En réalité, ce type de sortie n’a rien de nouveau. Dans notre espace médiatique, il existe toujours des individus qui, pour attirer l’attention ou créer le sensationnel, se servent abusivement du nom de grandes personnalités afin de divertir l’opinion. Leur objectif est simple : faire du « buzz » au détriment de la vérité, sans la moindre considération pour la crédibilité des institutions et encore moins pour l’information du public.

La BEAC, faut-il le rappeler, est une institution communautaire dont la réputation dépasse nos frontières. Sa mission repose sur des principes de rigueur, de transparence et de responsabilité. Les résultats obtenus ces dernières années en matière de stabilité monétaire et de gestion des réserves de change parlent d’eux-mêmes et témoignent d’une gouvernance solide et respectée.
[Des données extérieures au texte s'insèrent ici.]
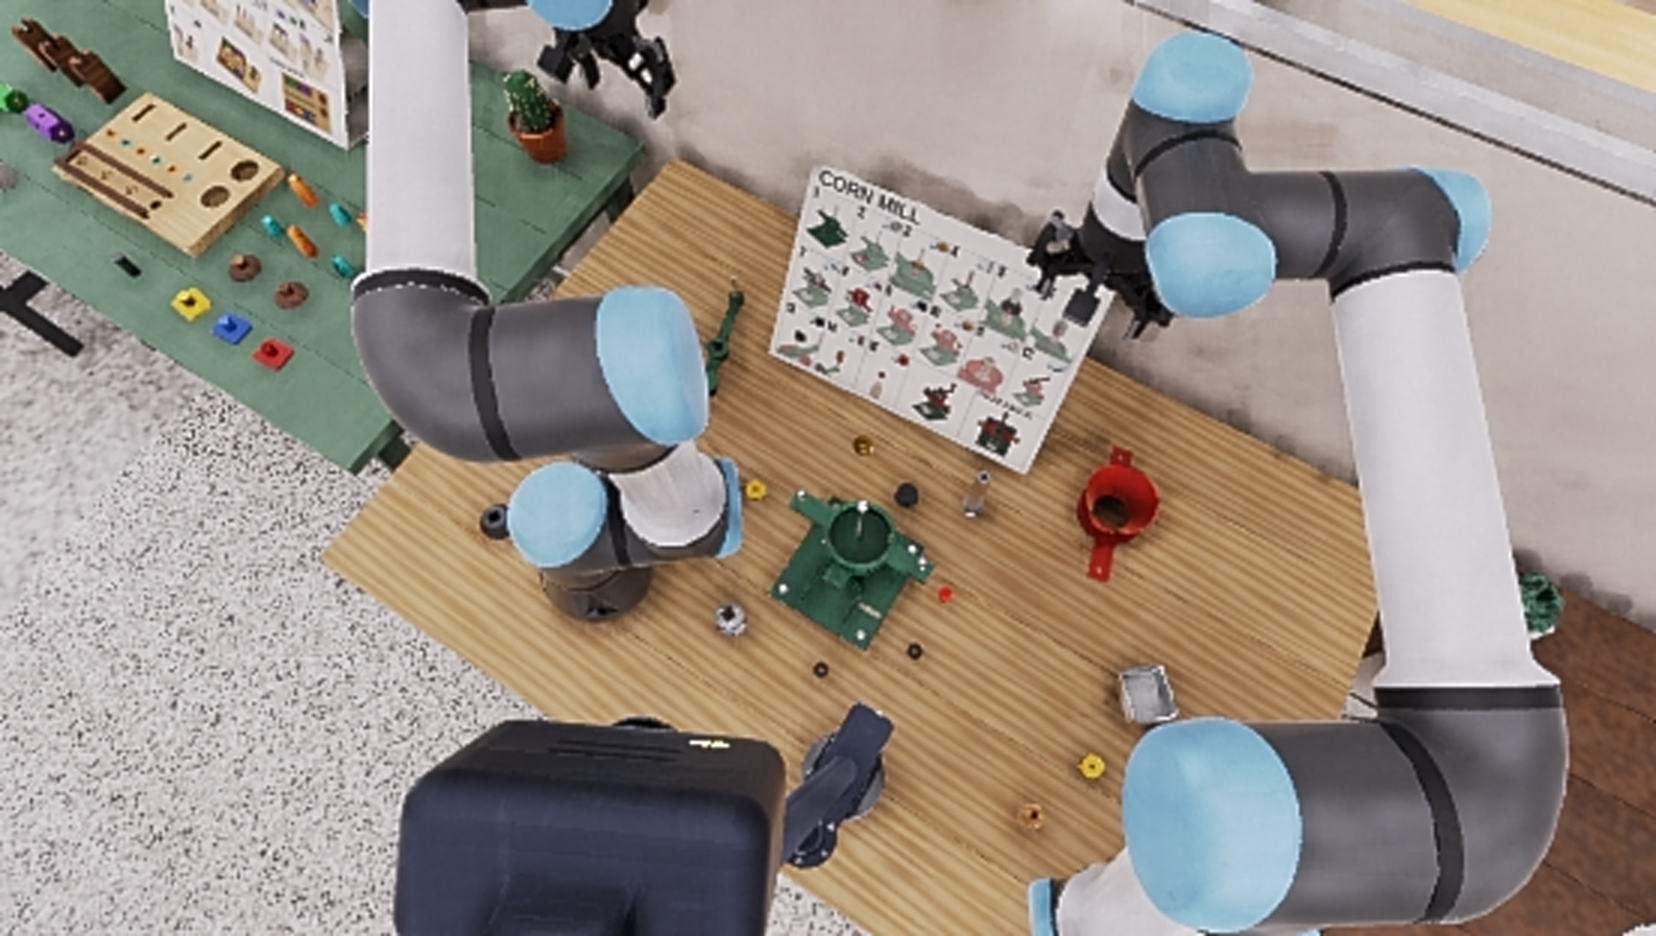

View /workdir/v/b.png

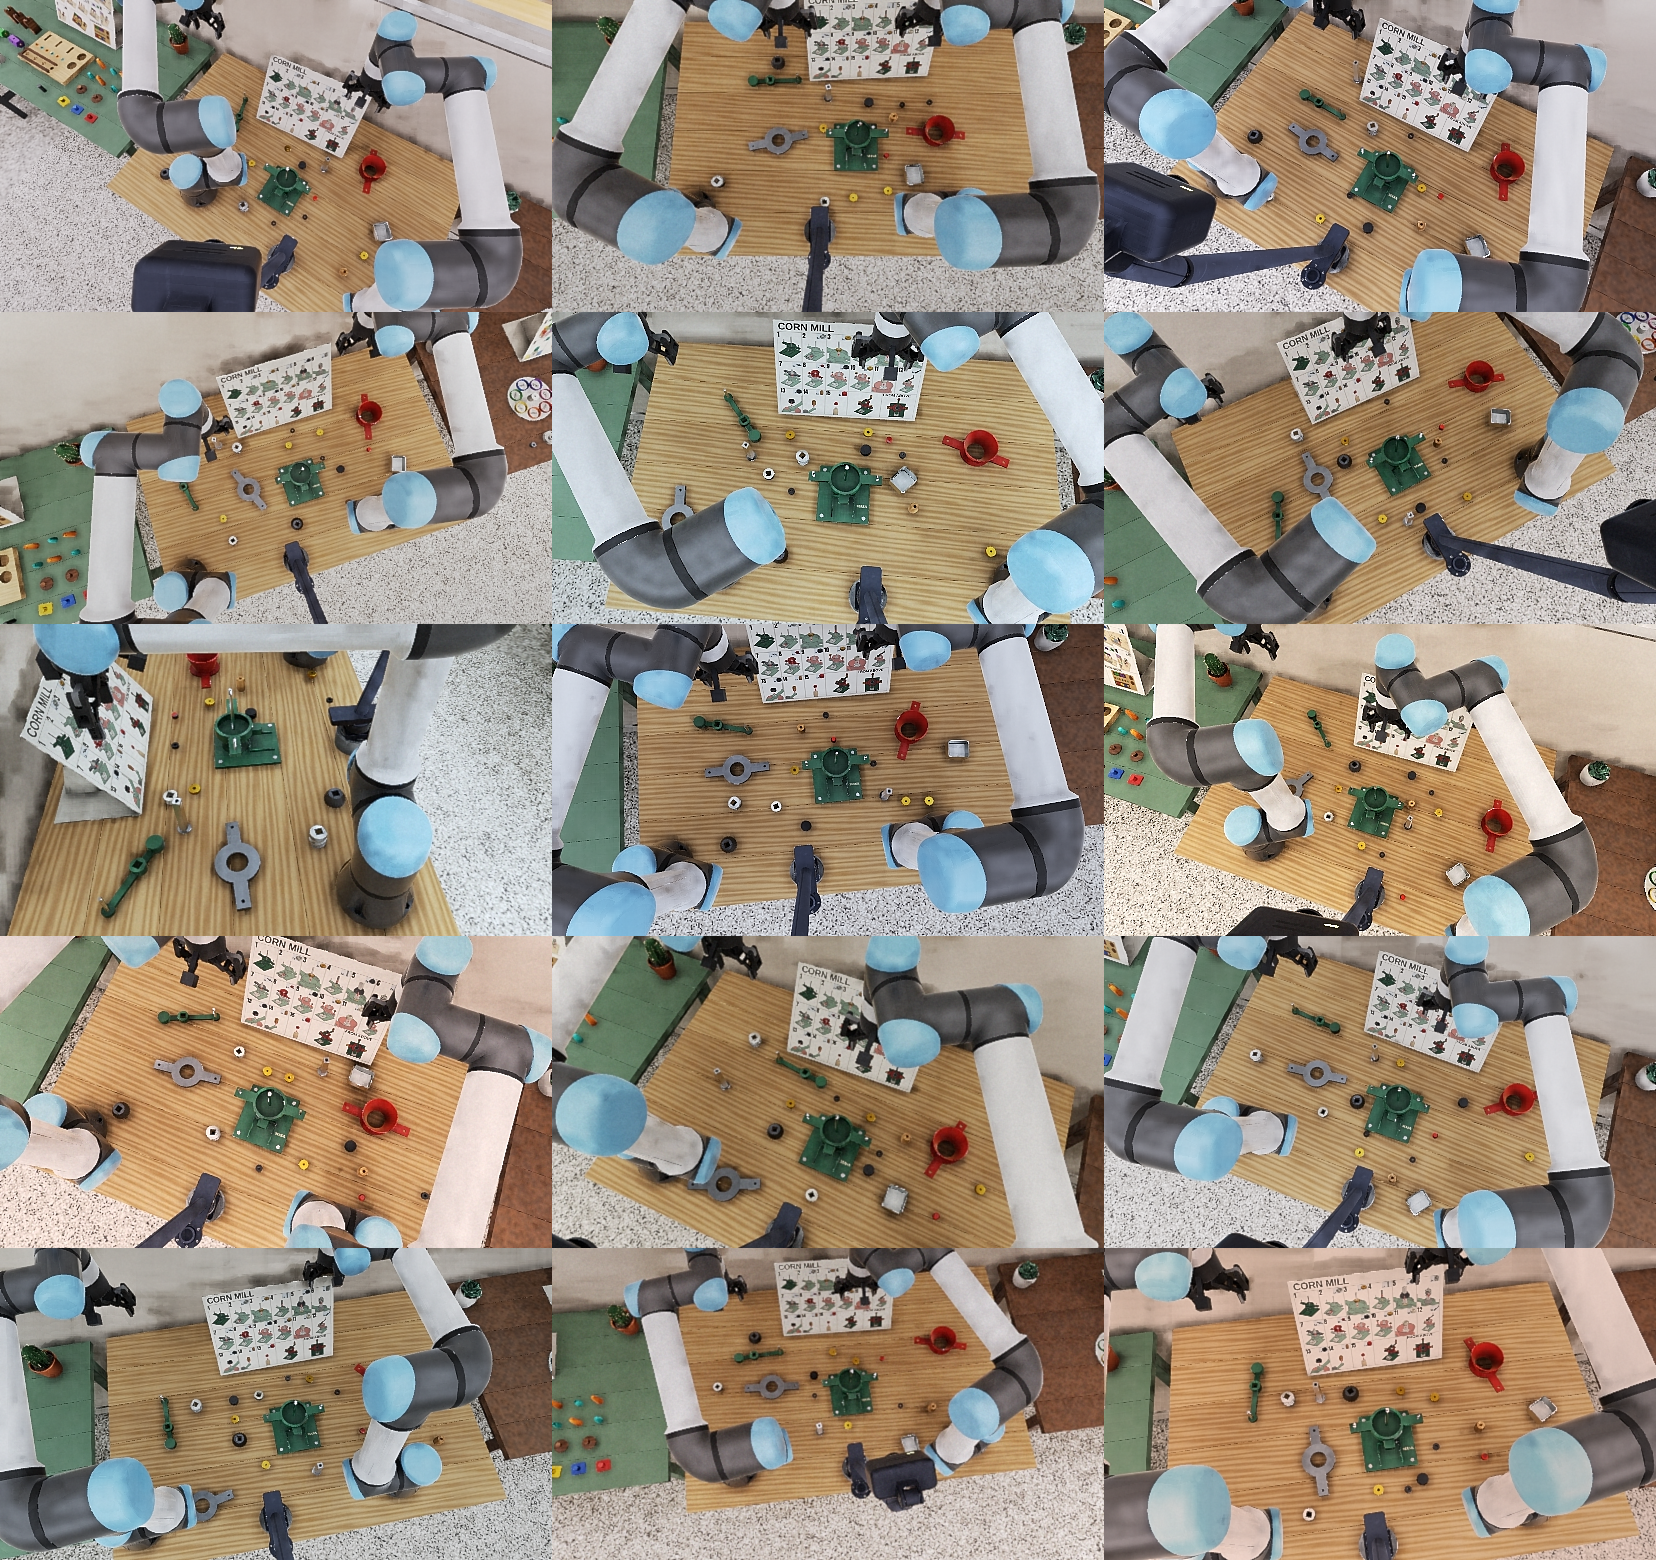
Quant aux propos insinuant une quelconque « incompétence » ou une « gestion calamiteuse », ils relèvent d’une pure spéculation. La Banque dispose de ses propres canaux officiels de communication, bien loin des débats informels et stériles des réseaux sociaux. Ce n’est certainement pas dans des fora privés que se mesure l’efficacité d’une institution financière de cette envergure.

En vérité, ces attaques personnelles ne traduisent qu’une volonté manifeste de nuire. Le Gouverneur de la BEAC, M. Yvon Sana Bangui, reste concentré sur ses missions essentielles : consolider la stabilité financière, moderniser les outils de gestion et accompagner le développement des économies de la CEMAC.

À l’heure où notre sous-région a plus que jamais besoin d’unité et de sérieux dans la gestion de ses institutions, il est de notre responsabilité collective de ne pas céder aux distractions de ceux qui, sous couvert de journalisme ou de pseudo-investigations, ne cherchent qu’à exister en manipulant l’opinion.